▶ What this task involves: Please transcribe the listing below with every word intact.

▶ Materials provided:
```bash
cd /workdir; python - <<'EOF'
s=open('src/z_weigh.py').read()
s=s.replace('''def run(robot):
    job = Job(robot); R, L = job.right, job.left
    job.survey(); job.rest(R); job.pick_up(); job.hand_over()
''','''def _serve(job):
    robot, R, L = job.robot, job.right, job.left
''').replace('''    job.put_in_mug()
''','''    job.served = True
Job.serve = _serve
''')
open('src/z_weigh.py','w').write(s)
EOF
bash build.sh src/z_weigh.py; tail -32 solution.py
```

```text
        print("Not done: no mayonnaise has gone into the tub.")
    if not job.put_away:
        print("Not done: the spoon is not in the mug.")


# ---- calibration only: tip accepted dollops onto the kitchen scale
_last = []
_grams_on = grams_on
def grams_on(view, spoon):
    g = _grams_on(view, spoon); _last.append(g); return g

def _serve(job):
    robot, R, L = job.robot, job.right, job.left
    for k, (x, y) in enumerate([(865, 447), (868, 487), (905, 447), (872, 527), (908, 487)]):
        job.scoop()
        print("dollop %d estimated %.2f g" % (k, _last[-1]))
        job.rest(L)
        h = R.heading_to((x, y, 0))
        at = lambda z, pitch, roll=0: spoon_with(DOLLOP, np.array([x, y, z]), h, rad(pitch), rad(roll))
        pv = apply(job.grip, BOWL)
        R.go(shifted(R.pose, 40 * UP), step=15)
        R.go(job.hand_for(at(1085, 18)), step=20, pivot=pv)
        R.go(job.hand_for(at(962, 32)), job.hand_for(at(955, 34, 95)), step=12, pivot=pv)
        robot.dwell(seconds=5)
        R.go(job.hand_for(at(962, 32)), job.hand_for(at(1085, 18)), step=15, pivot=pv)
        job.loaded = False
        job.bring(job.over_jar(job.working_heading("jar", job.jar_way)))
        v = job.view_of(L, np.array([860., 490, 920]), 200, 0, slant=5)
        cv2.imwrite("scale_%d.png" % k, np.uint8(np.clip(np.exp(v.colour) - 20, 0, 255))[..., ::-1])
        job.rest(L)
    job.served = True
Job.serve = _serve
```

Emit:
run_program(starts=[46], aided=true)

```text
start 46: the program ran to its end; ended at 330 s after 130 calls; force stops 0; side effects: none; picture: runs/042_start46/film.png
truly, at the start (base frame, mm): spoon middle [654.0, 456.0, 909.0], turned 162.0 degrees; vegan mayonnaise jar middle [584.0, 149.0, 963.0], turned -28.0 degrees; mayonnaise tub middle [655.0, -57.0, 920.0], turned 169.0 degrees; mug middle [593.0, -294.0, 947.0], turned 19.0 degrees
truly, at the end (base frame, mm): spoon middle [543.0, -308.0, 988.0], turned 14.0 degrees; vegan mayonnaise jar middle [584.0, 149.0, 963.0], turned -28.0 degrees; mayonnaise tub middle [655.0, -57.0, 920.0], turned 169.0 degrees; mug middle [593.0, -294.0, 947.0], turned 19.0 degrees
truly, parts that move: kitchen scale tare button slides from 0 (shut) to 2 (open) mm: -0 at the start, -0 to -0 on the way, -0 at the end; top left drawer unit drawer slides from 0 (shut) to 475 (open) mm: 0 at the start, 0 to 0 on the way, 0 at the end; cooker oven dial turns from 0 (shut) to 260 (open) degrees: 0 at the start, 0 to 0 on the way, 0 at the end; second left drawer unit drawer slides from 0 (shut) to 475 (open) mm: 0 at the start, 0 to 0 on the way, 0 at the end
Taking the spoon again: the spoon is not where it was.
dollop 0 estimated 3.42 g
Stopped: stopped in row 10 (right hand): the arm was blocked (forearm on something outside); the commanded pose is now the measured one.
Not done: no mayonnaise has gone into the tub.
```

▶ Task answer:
```bash
cd /workdir; python - <<'EOF'
s=open('src/z_weigh.py').read()
s=s.replace('''def run(robot):
    job = Job(robot); R, L = job.right, job.left
    job.survey(); job.rest(R); job.pick_up(); job.hand_over()
''','''def _serve(job):
    robot, R, L = job.robot, job.right, job.left
''').replace('''    job.put_in_mug()
''','''    job.served = True
Job.serve = _serve
''')
open('src/z_weigh.py','w').write(s)
EOF
bash build.sh src/z_weigh.py; tail -32 solution.py
```

```text
        print("Not done: no mayonnaise has gone into the tub.")
    if not job.put_away:
        print("Not done: the spoon is not in the mug.")


# ---- calibration only: tip accepted dollops onto the kitchen scale
_last = []
_grams_on = grams_on
def grams_on(view, spoon):
    g = _grams_on(view, spoon); _last.append(g); return g

def _serve(job):
    robot, R, L = job.robot, job.right, job.left
    for k, (x, y) in enumerate([(865, 447), (868, 487), (905, 447), (872, 527), (908, 487)]):
        job.scoop()
        print("dollop %d estimated %.2f g" % (k, _last[-1]))
        job.rest(L)
        h = R.heading_to((x, y, 0))
        at = lambda z, pitch, roll=0: spoon_with(DOLLOP, np.array([x, y, z]), h, rad(pitch), rad(roll))
        pv = apply(job.grip, BOWL)
        R.go(shifted(R.pose, 40 * UP), step=15)
        R.go(job.hand_for(at(1085, 18)), step=20, pivot=pv)
        R.go(job.hand_for(at(962, 32)), job.hand_for(at(955, 34, 95)), step=12, pivot=pv)
        robot.dwell(seconds=5)
        R.go(job.hand_for(at(962, 32)), job.hand_for(at(1085, 18)), step=15, pivot=pv)
        job.loaded = False
        job.bring(job.over_jar(job.working_heading("jar", job.jar_way)))
        v = job.view_of(L, np.array([860., 490, 920]), 200, 0, slant=5)
        cv2.imwrite("scale_%d.png" % k, np.uint8(np.clip(np.exp(v.colour) - 20, 0, 255))[..., ::-1])
        job.rest(L)
    job.served = True
Job.serve = _serve
```

Emit:
run_program(starts=[46], aided=true)

```text
start 46: the program ran to its end; ended at 330 s after 130 calls; force stops 0; side effects: none; picture: runs/042_start46/film.png
truly, at the start (base frame, mm): spoon middle [654.0, 456.0, 909.0], turned 162.0 degrees; vegan mayonnaise jar middle [584.0, 149.0, 963.0], turned -28.0 degrees; mayonnaise tub middle [655.0, -57.0, 920.0], turned 169.0 degrees; mug middle [593.0, -294.0, 947.0], turned 19.0 degrees
truly, at the end (base frame, mm): spoon middle [543.0, -308.0, 988.0], turned 14.0 degrees; vegan mayonnaise jar middle [584.0, 149.0, 963.0], turned -28.0 degrees; mayonnaise tub middle [655.0, -57.0, 920.0], turned 169.0 degrees; mug middle [593.0, -294.0, 947.0], turned 19.0 degrees
truly, parts that move: kitchen scale tare button slides from 0 (shut) to 2 (open) mm: -0 at the start, -0 to -0 on the way, -0 at the end; top left drawer unit drawer slides from 0 (shut) to 475 (open) mm: 0 at the start, 0 to 0 on the way, 0 at the end; cooker oven dial turns from 0 (shut) to 260 (open) degrees: 0 at the start, 0 to 0 on the way, 0 at the end; second left drawer unit drawer slides from 0 (shut) to 475 (open) mm: 0 at the start, 0 to 0 on the way, 0 at the end
Taking the spoon again: the spoon is not where it was.
dollop 0 estimated 3.42 g
Stopped: stopped in row 10 (right hand): the arm was blocked (forearm on something outside); the commanded pose is now the measured one.
Not done: no mayonnaise has gone into the tub.
```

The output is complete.